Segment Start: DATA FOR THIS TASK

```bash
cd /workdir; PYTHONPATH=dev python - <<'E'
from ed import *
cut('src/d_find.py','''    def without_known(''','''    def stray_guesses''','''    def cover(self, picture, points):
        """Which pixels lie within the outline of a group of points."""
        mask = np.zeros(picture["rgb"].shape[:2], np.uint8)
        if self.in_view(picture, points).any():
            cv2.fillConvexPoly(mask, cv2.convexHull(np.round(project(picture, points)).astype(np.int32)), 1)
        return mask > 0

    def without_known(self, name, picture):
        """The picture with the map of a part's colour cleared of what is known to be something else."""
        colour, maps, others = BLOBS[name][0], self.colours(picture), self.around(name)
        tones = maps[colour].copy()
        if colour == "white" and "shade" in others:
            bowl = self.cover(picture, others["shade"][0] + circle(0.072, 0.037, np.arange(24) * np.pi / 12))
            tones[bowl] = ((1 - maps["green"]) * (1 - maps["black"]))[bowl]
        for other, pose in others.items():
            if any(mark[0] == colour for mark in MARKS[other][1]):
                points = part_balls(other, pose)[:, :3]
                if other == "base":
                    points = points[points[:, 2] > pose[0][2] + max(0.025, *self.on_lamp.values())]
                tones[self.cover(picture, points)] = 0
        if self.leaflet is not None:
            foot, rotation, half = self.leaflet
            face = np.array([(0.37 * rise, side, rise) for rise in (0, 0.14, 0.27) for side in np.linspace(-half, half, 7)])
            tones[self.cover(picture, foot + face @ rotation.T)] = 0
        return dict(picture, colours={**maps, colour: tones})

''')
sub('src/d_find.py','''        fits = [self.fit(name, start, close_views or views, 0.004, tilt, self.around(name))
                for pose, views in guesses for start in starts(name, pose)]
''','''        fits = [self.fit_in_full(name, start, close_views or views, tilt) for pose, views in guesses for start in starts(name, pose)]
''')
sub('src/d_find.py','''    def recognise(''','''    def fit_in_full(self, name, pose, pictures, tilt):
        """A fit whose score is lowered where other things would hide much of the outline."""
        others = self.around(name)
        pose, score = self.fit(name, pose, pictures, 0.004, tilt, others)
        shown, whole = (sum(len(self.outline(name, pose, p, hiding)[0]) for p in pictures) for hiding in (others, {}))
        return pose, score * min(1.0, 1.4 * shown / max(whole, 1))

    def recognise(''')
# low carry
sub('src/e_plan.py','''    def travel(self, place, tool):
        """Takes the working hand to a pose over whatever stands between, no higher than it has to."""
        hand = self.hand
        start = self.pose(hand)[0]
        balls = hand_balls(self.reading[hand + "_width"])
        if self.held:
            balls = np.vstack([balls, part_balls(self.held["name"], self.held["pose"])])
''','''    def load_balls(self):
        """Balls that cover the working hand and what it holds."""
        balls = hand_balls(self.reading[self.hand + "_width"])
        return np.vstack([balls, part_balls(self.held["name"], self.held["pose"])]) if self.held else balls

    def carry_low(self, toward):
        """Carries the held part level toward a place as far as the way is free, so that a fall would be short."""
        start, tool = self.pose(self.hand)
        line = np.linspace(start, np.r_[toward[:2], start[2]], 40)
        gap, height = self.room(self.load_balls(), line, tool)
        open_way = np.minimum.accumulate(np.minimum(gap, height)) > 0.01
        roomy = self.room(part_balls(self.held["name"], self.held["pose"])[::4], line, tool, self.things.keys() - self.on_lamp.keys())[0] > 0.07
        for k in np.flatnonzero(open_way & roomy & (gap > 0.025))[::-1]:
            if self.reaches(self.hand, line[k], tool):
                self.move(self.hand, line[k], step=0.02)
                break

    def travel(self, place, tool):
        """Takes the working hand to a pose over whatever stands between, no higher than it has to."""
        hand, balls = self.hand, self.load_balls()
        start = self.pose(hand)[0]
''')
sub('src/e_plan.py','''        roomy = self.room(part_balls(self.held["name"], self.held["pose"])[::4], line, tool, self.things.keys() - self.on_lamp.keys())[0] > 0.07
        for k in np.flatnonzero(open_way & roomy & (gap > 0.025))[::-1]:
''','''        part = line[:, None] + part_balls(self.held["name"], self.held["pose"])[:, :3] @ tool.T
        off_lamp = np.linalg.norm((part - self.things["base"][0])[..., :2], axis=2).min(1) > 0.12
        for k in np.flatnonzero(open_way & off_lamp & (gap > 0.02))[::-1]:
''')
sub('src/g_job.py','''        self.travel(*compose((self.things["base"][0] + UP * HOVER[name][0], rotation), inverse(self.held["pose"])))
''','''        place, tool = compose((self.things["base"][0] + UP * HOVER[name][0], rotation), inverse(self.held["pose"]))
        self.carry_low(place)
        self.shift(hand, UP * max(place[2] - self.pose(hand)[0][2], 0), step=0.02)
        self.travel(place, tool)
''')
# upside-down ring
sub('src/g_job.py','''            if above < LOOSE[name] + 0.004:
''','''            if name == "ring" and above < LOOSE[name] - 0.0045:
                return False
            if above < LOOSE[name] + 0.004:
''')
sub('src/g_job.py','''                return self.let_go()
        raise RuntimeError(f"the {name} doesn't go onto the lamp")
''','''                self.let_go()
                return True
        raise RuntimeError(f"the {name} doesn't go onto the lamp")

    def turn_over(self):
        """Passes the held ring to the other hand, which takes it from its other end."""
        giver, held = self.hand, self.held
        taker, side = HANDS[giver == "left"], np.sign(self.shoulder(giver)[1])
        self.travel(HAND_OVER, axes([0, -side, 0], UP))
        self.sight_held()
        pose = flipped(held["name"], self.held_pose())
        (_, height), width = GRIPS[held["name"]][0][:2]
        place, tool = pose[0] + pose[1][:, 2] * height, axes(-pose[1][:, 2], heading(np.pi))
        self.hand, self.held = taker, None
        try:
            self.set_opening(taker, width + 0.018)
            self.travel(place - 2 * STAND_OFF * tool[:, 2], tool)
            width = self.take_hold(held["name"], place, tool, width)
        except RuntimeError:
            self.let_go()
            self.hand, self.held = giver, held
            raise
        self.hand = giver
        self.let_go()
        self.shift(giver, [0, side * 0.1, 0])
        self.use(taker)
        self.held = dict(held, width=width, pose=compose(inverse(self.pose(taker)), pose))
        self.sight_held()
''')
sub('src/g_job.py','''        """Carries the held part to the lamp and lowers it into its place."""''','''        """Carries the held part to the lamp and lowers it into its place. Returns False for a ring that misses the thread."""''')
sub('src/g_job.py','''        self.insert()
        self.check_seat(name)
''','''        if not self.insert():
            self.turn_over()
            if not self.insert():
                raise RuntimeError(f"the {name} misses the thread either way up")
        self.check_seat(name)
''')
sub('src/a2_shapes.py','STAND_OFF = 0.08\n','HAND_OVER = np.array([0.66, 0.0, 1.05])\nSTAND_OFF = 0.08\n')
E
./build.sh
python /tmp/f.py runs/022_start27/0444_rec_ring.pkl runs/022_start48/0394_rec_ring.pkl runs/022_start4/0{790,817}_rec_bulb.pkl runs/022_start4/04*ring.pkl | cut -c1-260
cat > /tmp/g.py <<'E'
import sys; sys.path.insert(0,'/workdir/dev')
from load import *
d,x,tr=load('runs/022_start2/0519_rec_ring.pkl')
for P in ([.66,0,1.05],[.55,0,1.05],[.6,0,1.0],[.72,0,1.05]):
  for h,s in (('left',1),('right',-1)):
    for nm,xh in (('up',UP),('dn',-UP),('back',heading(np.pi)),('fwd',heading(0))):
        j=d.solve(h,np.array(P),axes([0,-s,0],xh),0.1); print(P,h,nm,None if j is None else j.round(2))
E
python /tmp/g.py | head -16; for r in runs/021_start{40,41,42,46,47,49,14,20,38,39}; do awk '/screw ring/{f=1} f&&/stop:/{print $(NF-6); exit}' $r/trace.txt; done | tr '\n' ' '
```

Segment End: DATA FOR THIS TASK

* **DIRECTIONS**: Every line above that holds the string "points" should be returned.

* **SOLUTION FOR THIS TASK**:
cut('src/d_find.py','''    def without_known(''','''    def stray_guesses''','''    def cover(self, picture, points):
        """Which pixels lie within the outline of a group of points."""
        if self.in_view(picture, points).any():
            cv2.fillConvexPoly(mask, cv2.convexHull(np.round(project(picture, points)).astype(np.int32)), 1)
                points = part_balls(other, pose)[:, :3]
                    points = points[points[:, 2] > pose[0][2] + max(0.025, *self.on_lamp.values())]
                tones[self.cover(picture, points)] = 0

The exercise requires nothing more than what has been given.